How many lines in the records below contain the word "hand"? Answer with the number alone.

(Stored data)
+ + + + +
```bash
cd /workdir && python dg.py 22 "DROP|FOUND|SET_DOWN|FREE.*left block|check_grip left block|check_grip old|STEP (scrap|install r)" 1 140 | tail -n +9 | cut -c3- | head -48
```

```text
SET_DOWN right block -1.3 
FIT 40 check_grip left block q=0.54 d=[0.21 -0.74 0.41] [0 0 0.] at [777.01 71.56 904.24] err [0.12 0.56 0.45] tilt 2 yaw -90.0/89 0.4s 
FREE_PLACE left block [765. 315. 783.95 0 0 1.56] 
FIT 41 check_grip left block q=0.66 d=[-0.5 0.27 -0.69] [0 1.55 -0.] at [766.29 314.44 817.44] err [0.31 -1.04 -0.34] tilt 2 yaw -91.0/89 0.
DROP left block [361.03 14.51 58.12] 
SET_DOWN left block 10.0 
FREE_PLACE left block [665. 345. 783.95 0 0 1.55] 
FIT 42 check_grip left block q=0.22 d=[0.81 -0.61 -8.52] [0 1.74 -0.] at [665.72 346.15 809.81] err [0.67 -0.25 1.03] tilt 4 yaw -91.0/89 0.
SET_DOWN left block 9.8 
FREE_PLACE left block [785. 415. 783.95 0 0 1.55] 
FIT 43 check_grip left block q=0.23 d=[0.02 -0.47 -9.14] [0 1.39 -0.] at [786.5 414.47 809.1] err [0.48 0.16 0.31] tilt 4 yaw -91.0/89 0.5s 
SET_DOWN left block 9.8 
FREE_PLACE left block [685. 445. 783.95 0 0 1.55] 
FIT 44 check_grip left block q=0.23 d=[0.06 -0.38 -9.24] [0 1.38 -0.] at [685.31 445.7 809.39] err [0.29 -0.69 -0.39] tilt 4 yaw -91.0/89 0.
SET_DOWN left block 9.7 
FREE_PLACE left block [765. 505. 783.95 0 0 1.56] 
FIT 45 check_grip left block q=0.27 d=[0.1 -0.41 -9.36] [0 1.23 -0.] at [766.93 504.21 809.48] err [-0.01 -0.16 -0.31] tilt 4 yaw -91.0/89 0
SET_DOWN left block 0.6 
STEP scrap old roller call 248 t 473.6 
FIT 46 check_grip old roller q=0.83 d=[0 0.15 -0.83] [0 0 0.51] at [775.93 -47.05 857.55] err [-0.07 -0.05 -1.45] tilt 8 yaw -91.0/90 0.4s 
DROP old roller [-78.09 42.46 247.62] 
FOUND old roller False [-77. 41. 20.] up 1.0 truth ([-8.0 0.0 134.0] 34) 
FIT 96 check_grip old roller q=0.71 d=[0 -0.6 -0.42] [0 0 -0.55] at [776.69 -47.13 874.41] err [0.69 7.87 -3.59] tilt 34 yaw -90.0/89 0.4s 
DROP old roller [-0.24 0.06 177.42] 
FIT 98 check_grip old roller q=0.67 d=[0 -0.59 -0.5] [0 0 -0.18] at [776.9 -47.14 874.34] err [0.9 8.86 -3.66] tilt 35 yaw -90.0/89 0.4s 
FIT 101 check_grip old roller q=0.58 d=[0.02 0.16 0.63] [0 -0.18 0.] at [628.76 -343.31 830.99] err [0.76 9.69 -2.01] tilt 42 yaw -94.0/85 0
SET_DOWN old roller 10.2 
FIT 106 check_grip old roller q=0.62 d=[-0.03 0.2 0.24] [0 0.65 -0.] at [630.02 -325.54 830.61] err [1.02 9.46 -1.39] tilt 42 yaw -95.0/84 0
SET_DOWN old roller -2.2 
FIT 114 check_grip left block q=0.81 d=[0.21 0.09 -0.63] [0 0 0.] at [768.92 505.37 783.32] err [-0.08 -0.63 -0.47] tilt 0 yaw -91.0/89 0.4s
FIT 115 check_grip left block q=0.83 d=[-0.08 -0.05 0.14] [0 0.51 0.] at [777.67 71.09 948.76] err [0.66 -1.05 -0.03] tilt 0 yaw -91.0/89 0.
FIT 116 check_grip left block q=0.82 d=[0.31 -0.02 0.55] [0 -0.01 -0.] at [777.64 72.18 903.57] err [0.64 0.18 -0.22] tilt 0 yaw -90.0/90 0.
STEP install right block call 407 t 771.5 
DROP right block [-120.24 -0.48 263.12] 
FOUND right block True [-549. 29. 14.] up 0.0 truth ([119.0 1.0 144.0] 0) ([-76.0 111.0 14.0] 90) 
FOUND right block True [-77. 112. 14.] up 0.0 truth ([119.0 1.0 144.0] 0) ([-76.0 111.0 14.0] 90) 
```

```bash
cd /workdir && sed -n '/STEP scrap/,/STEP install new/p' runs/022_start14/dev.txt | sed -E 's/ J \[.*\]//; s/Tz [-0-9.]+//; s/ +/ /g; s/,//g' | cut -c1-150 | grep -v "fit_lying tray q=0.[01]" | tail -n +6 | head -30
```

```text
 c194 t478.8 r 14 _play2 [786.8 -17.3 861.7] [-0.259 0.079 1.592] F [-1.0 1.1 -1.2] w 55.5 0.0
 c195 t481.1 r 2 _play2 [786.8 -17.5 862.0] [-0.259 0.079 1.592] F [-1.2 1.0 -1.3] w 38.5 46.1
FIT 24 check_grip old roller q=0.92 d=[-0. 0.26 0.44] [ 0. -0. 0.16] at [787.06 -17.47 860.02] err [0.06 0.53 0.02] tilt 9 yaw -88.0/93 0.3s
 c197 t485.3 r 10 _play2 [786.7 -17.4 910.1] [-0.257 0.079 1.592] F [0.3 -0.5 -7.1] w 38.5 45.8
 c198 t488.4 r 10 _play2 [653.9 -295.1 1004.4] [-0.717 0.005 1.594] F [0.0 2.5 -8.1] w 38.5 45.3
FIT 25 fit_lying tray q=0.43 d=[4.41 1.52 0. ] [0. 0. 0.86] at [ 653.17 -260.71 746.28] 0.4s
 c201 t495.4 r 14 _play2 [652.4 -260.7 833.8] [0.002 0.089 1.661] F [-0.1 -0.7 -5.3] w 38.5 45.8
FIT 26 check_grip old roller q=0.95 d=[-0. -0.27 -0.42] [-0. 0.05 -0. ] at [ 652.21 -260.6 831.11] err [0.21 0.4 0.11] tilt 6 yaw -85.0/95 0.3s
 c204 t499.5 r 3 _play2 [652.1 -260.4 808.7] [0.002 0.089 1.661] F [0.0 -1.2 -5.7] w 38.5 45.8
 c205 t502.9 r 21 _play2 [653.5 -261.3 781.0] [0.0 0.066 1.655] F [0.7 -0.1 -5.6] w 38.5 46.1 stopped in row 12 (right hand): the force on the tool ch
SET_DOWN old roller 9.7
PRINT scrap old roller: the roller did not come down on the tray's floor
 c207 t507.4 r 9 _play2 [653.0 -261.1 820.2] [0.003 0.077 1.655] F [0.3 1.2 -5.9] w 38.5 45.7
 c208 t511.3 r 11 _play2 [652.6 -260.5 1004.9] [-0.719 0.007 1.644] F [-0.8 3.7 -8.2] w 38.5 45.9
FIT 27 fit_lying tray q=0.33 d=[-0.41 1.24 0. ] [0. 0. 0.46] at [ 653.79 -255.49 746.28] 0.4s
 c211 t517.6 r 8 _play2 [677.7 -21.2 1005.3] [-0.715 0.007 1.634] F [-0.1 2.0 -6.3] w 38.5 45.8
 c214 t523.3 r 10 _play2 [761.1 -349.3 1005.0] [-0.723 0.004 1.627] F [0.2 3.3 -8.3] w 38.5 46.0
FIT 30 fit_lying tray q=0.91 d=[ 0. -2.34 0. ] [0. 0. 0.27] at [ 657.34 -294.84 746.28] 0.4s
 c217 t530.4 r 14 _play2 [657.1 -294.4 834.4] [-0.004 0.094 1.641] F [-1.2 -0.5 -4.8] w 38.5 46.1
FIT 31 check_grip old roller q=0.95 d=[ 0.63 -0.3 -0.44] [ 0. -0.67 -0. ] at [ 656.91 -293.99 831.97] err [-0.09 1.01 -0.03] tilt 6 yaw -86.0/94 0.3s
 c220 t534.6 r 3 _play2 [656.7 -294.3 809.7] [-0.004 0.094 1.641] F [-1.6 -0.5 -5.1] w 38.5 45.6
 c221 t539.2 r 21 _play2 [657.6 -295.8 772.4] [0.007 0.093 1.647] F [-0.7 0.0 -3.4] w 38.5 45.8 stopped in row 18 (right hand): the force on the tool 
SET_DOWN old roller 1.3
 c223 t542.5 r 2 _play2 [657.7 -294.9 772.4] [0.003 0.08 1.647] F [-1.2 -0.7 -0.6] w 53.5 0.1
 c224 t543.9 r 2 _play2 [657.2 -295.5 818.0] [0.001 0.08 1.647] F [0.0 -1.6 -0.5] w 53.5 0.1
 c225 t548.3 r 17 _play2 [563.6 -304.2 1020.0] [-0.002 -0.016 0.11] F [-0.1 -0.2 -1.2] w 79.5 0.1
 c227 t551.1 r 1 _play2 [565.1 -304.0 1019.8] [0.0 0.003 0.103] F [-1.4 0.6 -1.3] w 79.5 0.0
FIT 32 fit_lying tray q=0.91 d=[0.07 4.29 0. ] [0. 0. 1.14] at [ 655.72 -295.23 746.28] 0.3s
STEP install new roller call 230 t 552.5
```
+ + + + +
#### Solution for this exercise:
2